The assault line ahead of him was within range of the enemy positions now: the men were firing continuously. And the Chinese were screaming, up there invisible beyond the thick curtain of scrub below the brow of the hill—a thin, chilling noise that was presumably intended to do just that—curdle the blood. It was at this point that everything seemed to compact, so that later he could remember only that at one moment they were going on and up, and then suddenly men were running back toward them, shouting at them to pull back. He remembered an intensified barrage of fire from the summit, he saw other leaping figures beyond their own men, mustard-colored uniforms snaking through the bushes, waves of them, it seemed. A mortar bomb fell so near that the blast made him stagger. An officer was coming down the slope above, waving and shouting. He realized that the assault had failed, and then he was sliding and stumbling his way back down the hillside they had just climbed, and there were bullets whistling past.
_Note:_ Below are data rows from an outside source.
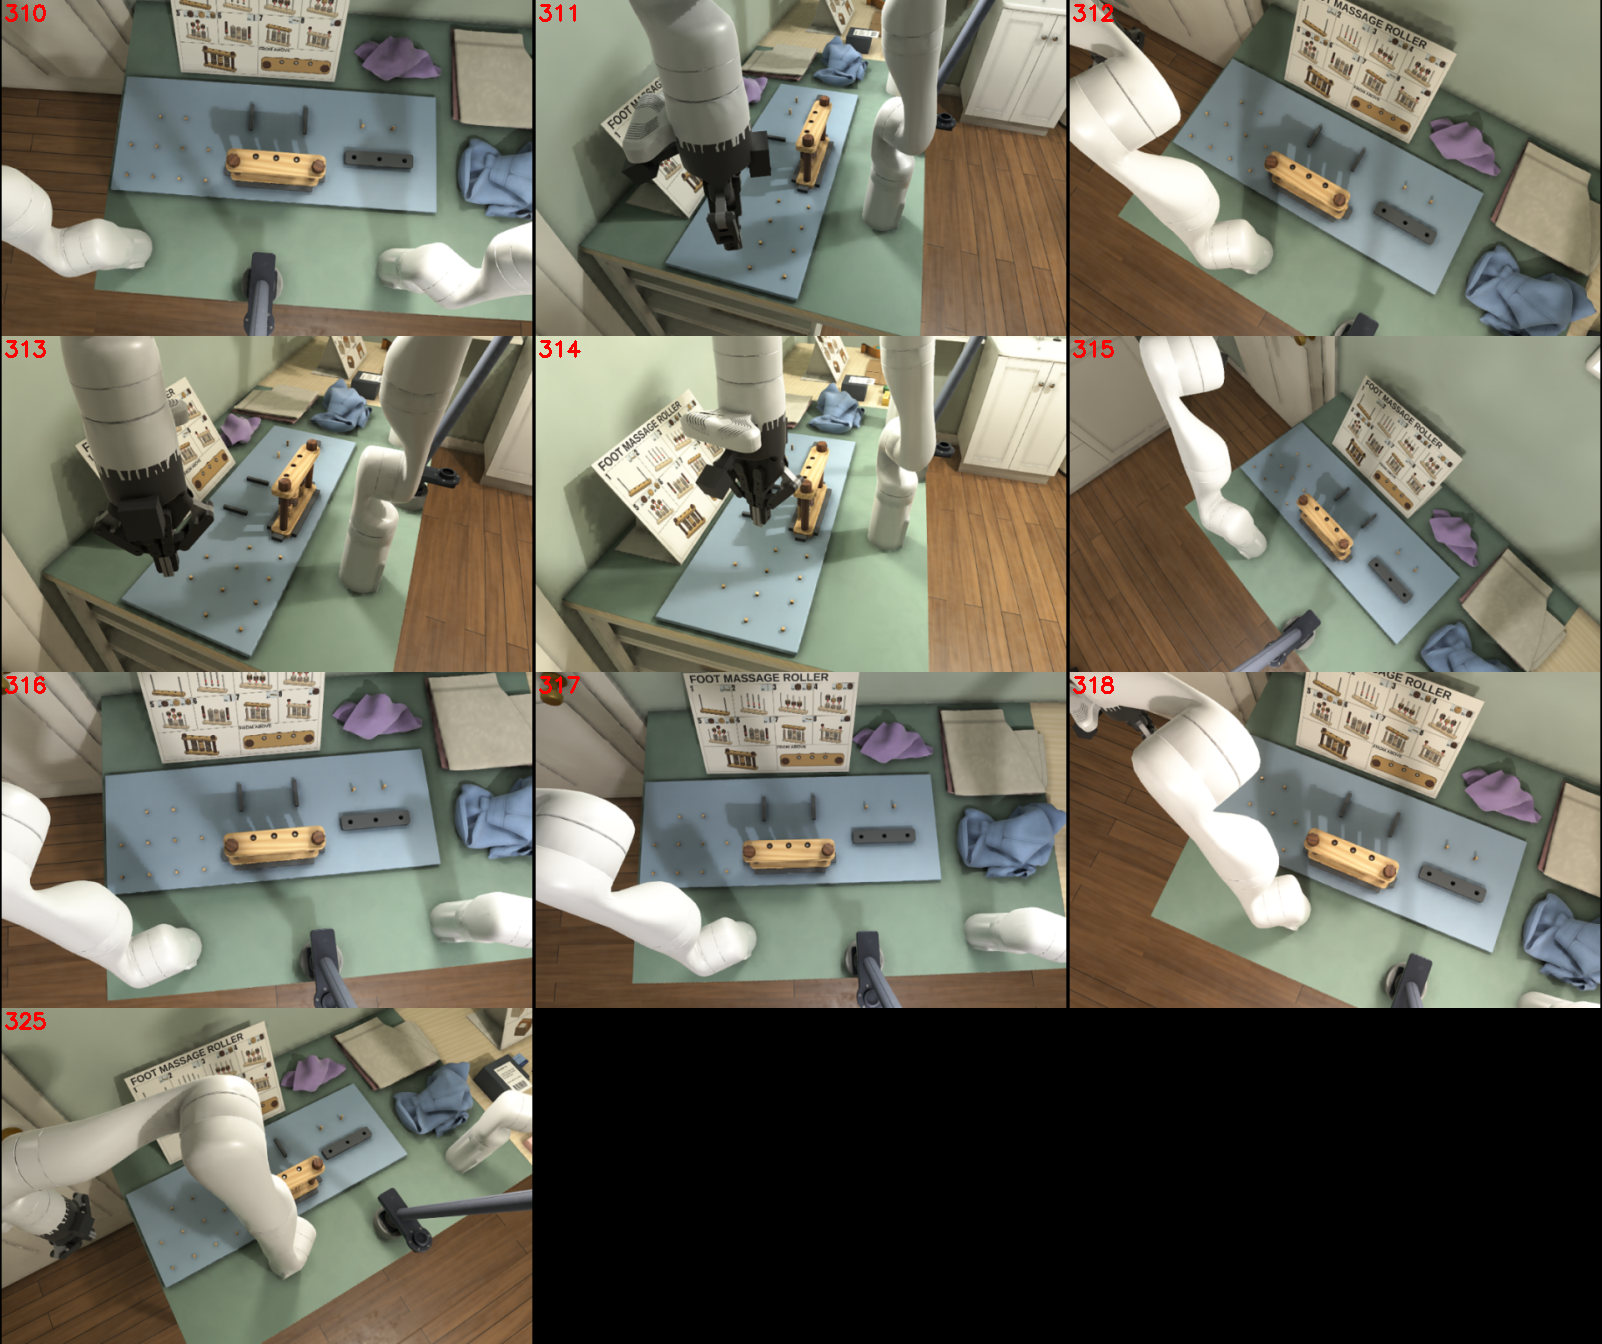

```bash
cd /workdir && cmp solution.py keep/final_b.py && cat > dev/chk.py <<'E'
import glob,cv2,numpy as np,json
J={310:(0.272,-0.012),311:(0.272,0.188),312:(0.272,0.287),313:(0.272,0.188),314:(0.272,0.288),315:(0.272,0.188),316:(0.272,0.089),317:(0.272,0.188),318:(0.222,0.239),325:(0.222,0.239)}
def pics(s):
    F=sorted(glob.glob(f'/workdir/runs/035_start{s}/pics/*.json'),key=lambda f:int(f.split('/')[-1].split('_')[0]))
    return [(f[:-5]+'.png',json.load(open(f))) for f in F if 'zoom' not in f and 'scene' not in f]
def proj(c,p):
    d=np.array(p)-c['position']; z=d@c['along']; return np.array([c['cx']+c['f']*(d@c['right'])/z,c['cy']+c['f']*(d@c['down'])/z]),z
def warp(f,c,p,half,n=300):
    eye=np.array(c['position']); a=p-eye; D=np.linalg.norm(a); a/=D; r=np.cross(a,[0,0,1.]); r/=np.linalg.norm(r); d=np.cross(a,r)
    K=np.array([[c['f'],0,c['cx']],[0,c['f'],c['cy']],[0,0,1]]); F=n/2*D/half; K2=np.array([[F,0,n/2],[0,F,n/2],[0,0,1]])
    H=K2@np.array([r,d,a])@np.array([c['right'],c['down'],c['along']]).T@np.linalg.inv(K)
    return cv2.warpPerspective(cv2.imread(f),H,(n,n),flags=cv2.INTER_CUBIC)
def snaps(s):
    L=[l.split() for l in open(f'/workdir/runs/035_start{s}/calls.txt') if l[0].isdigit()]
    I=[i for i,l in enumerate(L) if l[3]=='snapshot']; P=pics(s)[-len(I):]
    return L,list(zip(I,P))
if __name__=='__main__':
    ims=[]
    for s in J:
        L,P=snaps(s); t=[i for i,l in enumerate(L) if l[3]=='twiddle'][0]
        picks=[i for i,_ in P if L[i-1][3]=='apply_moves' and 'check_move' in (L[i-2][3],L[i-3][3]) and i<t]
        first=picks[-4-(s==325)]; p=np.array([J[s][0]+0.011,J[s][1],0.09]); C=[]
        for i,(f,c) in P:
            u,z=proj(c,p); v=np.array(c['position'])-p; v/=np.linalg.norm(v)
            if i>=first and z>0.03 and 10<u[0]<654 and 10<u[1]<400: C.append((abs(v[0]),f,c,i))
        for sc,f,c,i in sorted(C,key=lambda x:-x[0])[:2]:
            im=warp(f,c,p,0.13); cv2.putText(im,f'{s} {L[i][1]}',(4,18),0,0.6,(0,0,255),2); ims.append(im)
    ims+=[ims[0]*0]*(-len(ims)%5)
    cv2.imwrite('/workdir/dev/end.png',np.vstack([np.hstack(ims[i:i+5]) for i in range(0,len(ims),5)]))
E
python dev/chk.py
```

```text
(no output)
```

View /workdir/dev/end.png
They regrouped half a mile or so farther back, on high ground, near to the positions taken up by X and Y Companies. The rest of the day was spent digging in, a relentless task battering at the hard stony soil with picks and shovels. His direction of a group of men was interrupted by the platoon commander: “We'll have to do without you for a bit. Pick a carrying party and get going—there's a mortar and ammunition to be brought up from HQ.”
He was shown the map, given further instructions. Brigade HQ lay a few miles back. He should lead his group off the hill and join up with the road: “Report to Major Harrison. Watch it, though—you could run into an enemy assault party.”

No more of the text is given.